In einer grossen Studie mit knapp 800 Personen zeigte der Test laut Roche eine hohe Zuverlässigkeit. Bei rund 94 von 100 Menschen mit negativem Testergebnis konnte tatsächlich keine Alzheimer-Erkrankung festgestellt werden.
Zuverlässigkeit unabhängig von Alter oder Geschlecht
Das Ergebnis war unabhängig von Alter, Geschlecht oder Vorerkrankungen. Laut Roche ist der Bedarf an solchen einfachen Tests gross: Weltweit bleiben viele Alzheimer-Fälle lange unerkannt, weil die Diagnose bisher oft schwierig und teuer ist. Mit dem neuen Bluttest könnten Betroffene schneller Klarheit erhalten und gegebenenfalls frühzeitig behandelt werden.
Roche arbeitet derzeit auch an weiteren Tests, die Alzheimer noch präziser nachweisen sollen.
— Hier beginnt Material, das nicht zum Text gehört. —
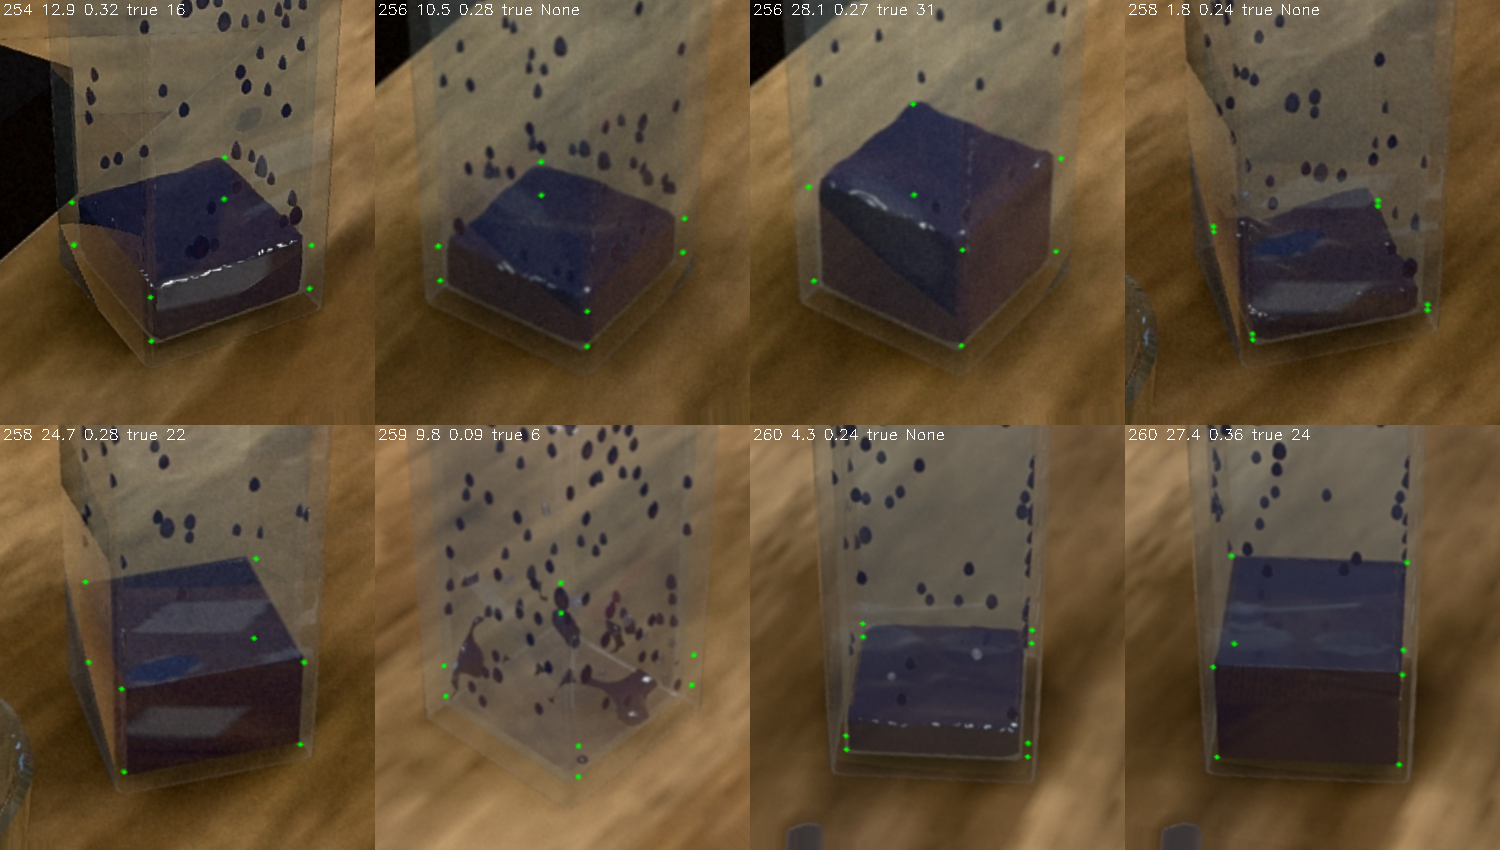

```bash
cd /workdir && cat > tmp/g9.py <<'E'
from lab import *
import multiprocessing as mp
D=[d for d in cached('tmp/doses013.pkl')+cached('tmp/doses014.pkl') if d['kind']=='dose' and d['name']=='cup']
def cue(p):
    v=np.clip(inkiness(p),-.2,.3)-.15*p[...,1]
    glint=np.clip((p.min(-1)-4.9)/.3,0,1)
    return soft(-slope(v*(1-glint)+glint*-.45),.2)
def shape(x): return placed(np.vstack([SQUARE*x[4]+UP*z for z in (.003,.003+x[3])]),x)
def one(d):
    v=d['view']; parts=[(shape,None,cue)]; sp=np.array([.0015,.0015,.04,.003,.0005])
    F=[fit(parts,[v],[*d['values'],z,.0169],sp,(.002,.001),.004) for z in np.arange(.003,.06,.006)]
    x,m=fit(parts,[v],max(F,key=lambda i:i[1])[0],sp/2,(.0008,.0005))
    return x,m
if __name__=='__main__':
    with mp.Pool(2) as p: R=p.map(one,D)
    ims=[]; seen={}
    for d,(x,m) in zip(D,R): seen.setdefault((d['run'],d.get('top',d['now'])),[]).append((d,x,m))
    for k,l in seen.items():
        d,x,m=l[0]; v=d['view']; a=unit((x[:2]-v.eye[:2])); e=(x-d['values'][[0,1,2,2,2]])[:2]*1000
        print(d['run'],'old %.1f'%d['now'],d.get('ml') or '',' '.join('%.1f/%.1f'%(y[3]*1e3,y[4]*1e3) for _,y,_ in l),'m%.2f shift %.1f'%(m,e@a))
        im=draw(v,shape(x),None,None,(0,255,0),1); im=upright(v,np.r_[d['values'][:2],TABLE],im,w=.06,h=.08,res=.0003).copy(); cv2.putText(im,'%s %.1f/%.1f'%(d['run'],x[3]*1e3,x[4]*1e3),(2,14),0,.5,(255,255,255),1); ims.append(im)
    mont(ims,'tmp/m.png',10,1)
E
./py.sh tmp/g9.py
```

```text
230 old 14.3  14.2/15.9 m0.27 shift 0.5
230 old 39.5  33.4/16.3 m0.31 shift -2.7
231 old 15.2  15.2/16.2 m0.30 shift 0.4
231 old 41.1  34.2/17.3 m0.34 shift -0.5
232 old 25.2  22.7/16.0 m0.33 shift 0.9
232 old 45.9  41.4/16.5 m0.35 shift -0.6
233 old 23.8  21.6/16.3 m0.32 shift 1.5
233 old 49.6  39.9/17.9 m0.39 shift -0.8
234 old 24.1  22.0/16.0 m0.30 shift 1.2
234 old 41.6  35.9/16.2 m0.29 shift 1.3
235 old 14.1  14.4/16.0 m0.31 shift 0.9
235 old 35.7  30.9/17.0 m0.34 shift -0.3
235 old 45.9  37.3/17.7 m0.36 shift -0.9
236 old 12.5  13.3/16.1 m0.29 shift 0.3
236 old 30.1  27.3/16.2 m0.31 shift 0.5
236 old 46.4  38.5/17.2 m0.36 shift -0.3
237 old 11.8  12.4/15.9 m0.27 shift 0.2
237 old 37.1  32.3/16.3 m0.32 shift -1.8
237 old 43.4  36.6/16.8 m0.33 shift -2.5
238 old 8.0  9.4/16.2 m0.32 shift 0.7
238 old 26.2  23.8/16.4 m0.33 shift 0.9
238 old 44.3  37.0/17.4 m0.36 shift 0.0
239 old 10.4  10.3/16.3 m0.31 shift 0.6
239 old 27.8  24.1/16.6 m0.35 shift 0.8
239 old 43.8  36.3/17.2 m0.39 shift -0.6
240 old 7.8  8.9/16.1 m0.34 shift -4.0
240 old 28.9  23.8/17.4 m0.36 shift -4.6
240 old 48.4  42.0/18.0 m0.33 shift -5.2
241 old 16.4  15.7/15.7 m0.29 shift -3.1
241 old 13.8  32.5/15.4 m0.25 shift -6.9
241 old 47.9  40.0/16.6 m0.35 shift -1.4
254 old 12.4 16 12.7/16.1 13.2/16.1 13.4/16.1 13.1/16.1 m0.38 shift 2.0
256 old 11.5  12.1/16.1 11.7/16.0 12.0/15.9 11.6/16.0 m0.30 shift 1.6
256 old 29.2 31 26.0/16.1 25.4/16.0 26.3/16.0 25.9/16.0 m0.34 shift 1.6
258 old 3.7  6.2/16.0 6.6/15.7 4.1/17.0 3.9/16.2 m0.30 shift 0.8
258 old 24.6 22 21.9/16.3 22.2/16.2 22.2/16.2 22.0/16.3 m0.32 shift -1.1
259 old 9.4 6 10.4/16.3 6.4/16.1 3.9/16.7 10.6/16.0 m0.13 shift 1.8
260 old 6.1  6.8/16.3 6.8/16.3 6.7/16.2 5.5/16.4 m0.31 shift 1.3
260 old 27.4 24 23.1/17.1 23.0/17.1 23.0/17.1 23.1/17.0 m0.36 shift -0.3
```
Roche erhielt am Mittwoch von der EU auch die Zulassung für das Krebsmittel Itovebi.
Dabei kam das grüne Licht der EU-Kommission nicht ganz überraschend, nachdem der Ausschuss für Humanarzneimittel (CHMP) bei der Europäischen Arzneimittel-Agentur (EMA) bereits im Mai eine positive Empfehlung dafür abgegeben hatte.
Das Krebsmittel Itovebi darf laut Communiqué neu in Kombination mit Palbociclib (Ibrance) und Fulvestrant für die Behandlung von erwachsenen Patientinnen mit einem bestimmten Brustkrebs eingesetzt werden, der gleichzeitig eine bestimmte Mutation (PIK3CA) aufweist.